Les sources d’inspiration de la guérilla
Ayacucho, principal bastion de Sentier lumineux (1) – la guérilla d’obédience maoïste la plus active du Pérou – a été en 1824 le théâtre d’une bataille entre les forces du libérateur Simon Bolivar et les troupes espagnoles, bataille dont l’issue consolida l’indépendance de l’Amérique du Sud. On comprend donc que cette ville andine, tout comme le nom de Bolivar, constituent deux symboles pour la guérilla latino-américaine. De fait, des mouvements comme le puissant Movimiento 19 de Abril (M-19) colombien ou le mouvement révolutionnaire Tupac Amaru au Pérou, trouvent leur légitimité dans le panaméricanisme bolivarien.
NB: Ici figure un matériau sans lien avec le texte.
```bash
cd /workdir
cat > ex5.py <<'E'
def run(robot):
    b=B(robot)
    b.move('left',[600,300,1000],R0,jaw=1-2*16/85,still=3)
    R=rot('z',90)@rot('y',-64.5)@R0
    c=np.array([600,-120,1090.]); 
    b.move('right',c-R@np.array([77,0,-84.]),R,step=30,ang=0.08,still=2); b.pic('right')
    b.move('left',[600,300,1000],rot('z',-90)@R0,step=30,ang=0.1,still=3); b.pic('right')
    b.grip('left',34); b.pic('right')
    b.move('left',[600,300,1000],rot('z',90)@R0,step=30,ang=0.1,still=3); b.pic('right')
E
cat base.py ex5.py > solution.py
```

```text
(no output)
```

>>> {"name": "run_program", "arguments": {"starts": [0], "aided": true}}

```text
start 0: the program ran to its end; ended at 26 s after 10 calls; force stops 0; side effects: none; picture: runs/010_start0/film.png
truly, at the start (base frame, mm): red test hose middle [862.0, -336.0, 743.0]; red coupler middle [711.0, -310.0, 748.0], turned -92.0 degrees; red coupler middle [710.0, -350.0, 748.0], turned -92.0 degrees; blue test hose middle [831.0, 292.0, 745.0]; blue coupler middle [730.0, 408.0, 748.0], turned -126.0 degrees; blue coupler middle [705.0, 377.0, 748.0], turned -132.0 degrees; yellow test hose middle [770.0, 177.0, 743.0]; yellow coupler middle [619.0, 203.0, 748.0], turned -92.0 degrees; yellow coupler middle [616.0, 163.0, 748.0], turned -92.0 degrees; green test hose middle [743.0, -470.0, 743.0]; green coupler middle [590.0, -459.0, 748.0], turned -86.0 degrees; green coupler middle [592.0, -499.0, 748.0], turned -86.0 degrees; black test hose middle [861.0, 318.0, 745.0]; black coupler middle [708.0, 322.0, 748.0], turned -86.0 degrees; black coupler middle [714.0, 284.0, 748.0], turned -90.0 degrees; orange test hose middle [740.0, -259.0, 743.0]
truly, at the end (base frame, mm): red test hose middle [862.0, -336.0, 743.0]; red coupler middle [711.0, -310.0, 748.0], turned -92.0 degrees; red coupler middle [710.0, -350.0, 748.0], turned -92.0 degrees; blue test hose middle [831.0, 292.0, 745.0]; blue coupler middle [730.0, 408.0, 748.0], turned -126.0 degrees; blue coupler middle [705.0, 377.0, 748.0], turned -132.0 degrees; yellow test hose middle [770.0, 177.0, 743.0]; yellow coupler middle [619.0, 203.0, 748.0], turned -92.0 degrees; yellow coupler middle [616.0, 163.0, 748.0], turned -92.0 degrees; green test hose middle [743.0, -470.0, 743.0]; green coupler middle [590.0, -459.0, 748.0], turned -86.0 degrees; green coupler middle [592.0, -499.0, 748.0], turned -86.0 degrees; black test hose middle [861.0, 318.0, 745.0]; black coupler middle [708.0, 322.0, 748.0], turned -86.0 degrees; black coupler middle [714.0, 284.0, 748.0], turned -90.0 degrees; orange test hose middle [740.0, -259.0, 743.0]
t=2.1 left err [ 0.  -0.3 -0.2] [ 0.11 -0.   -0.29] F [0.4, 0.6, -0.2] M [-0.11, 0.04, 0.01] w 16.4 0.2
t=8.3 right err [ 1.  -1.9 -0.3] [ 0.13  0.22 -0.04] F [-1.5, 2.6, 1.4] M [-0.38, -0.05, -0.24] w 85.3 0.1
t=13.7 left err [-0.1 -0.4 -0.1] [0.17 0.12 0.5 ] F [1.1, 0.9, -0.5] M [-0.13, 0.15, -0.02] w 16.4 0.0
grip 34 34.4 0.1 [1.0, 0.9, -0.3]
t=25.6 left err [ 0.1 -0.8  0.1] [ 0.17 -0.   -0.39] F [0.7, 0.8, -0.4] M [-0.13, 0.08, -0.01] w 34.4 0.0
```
Cependant, c’est dans l’exacerbation systématique de l’idéologie révolutionnaire qui a suivi le triomphe de la révolution cubaine au début des années 1960, que réside la justification idéologique des principaux mouvements de guérilla d’extrême-gauche. L’expression ultime de ce processus apparaît dans le fondamentalisme révolutionnaire de Sentier lumineux, né chez des intellectuels de l’université d’Ayacucho, dans les Andes centrales. Se fondant sur une philosophie originellement théorique, abstraite et utopique, le Sentier lumineux ne s’est lancé ouvertement dans les actions de guérilla que le 18 mai 1980, jour de l’élection du président de la République Belaunde Terry. À des degrés divers, c’est en vertu du même mythe de la violence révolutionnaire qu’opèrent le Mouvement de la gauche révolutionnaire (MIR) au Chili, le mouvement Alfaro Vive en Équateur et les quatre mouvements subversifs colombiens qui s’inspirent de l’idéologie marxiste : les Forces armées révolutionnaires colombiennes (FARC), l’Armée de libération nationale (ELN), l’Armée populaire de libération (EPL) et le Mouvement d’autodéfense populaire (ADO).
Typologie des champs et modes d’action de la guérilla
D’une manière générale, la guérilla en Amérique du Sud bénéficie de deux sites d’implantation privilégiés parce que difficiles d’accès : les contreforts andins et la forêt amazonienne. Ainsi, alors que les guérilleros de Sentier lumineux ont choisi d’opérer à la fois à partir de la forêt amazonienne et des régions andines de l’Est et du Sud-Est du Pérou, le M-19 colombien s’est quant à lui positionné au Sud du pays. Il s’agit en effet d’une région au relief tourmenté (rencontre des trois chaînes de la cordillère des Andes) et couverte de forêts, ce qui permet aux guérilleros un repli stratégique après leurs actions armées. On assiste surtout à la création d’une véritable zone internationale en milieu amazonien, utilisée pour la culture de la coca et contrôlée par la guérilla et le grand banditisme. Les trafiquants de drogue fournissent les guérilleros en argent et en armes, en échange de la protection de leurs laboratoires et leurs champs de coca.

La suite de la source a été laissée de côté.